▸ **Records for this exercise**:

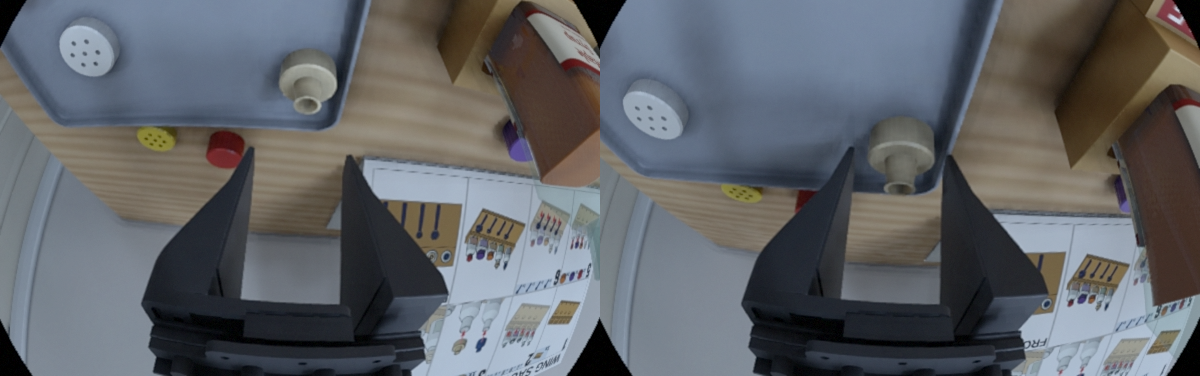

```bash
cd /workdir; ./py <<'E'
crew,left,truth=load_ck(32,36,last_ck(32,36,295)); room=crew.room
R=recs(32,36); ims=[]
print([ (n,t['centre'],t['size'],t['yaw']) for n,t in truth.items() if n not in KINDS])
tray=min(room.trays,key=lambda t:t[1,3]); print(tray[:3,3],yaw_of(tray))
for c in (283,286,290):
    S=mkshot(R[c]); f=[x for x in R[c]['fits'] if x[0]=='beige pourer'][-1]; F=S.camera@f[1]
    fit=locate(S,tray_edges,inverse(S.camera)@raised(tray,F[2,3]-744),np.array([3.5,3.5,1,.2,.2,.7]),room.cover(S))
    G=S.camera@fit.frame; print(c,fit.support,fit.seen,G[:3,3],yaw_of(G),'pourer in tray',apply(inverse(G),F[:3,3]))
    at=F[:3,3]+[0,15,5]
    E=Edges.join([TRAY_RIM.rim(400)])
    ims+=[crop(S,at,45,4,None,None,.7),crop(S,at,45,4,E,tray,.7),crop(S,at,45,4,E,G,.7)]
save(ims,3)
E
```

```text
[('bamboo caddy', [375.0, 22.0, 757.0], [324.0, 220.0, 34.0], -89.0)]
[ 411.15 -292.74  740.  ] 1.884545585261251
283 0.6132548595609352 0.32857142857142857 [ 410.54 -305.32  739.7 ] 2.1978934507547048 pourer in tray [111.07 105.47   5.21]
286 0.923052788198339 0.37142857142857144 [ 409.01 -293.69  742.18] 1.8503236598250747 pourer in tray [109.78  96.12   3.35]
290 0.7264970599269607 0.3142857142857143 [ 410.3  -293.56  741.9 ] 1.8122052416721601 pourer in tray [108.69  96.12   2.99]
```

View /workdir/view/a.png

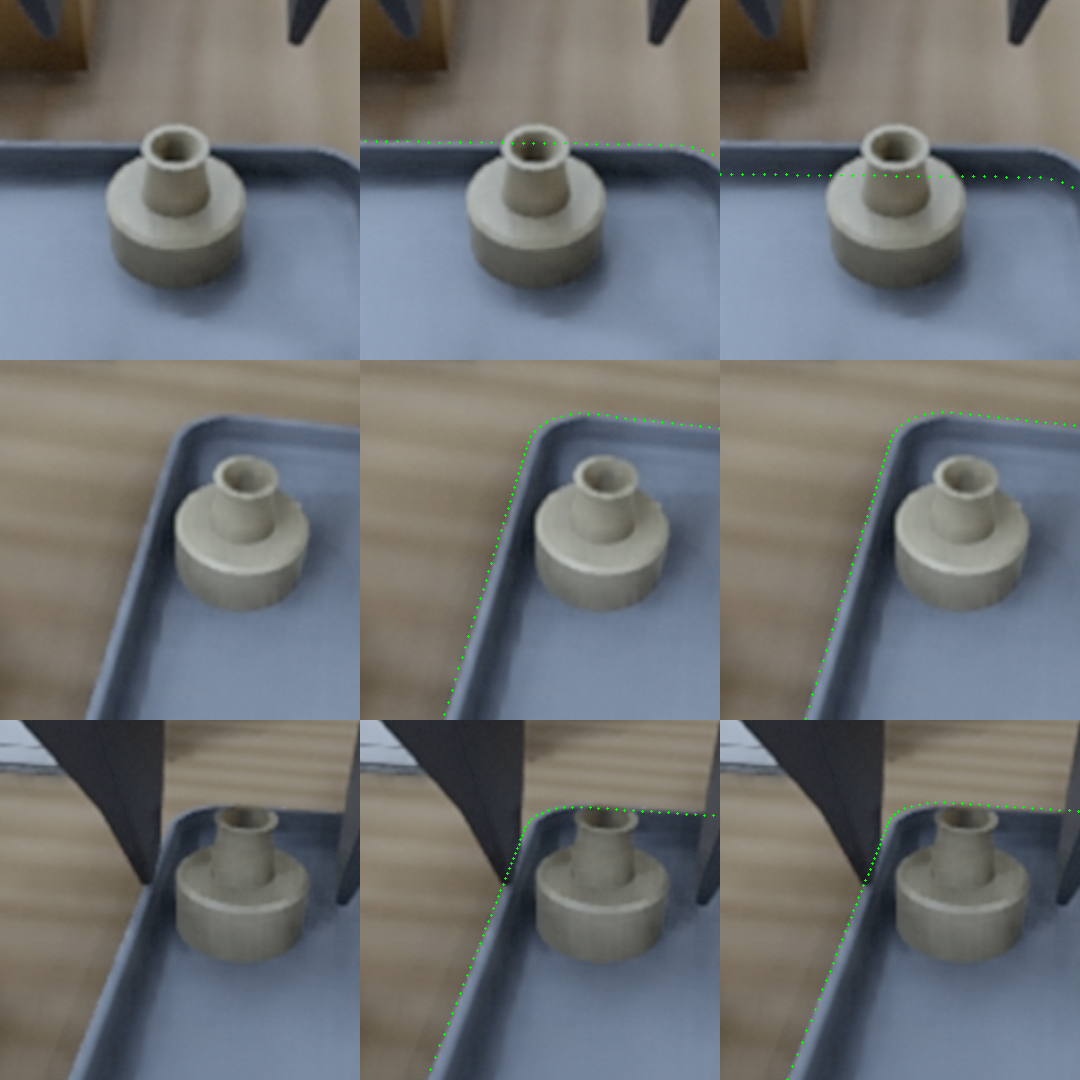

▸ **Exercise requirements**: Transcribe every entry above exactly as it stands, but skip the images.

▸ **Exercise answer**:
```bash
cd /workdir; ./py <<'E'
crew,left,truth=load_ck(32,36,last_ck(32,36,295)); room=crew.room
R=recs(32,36); ims=[]
print([ (n,t['centre'],t['size'],t['yaw']) for n,t in truth.items() if n not in KINDS])
tray=min(room.trays,key=lambda t:t[1,3]); print(tray[:3,3],yaw_of(tray))
for c in (283,286,290):
    S=mkshot(R[c]); f=[x for x in R[c]['fits'] if x[0]=='beige pourer'][-1]; F=S.camera@f[1]
    fit=locate(S,tray_edges,inverse(S.camera)@raised(tray,F[2,3]-744),np.array([3.5,3.5,1,.2,.2,.7]),room.cover(S))
    G=S.camera@fit.frame; print(c,fit.support,fit.seen,G[:3,3],yaw_of(G),'pourer in tray',apply(inverse(G),F[:3,3]))
    at=F[:3,3]+[0,15,5]
    E=Edges.join([TRAY_RIM.rim(400)])
    ims+=[crop(S,at,45,4,None,None,.7),crop(S,at,45,4,E,tray,.7),crop(S,at,45,4,E,G,.7)]
save(ims,3)
E
```

```text
[('bamboo caddy', [375.0, 22.0, 757.0], [324.0, 220.0, 34.0], -89.0)]
[ 411.15 -292.74  740.  ] 1.884545585261251
283 0.6132548595609352 0.32857142857142857 [ 410.54 -305.32  739.7 ] 2.1978934507547048 pourer in tray [111.07 105.47   5.21]
286 0.923052788198339 0.37142857142857144 [ 409.01 -293.69  742.18] 1.8503236598250747 pourer in tray [109.78  96.12   3.35]
290 0.7264970599269607 0.3142857142857143 [ 410.3  -293.56  741.9 ] 1.8122052416721601 pourer in tray [108.69  96.12   2.99]
```

View /workdir/view/a.png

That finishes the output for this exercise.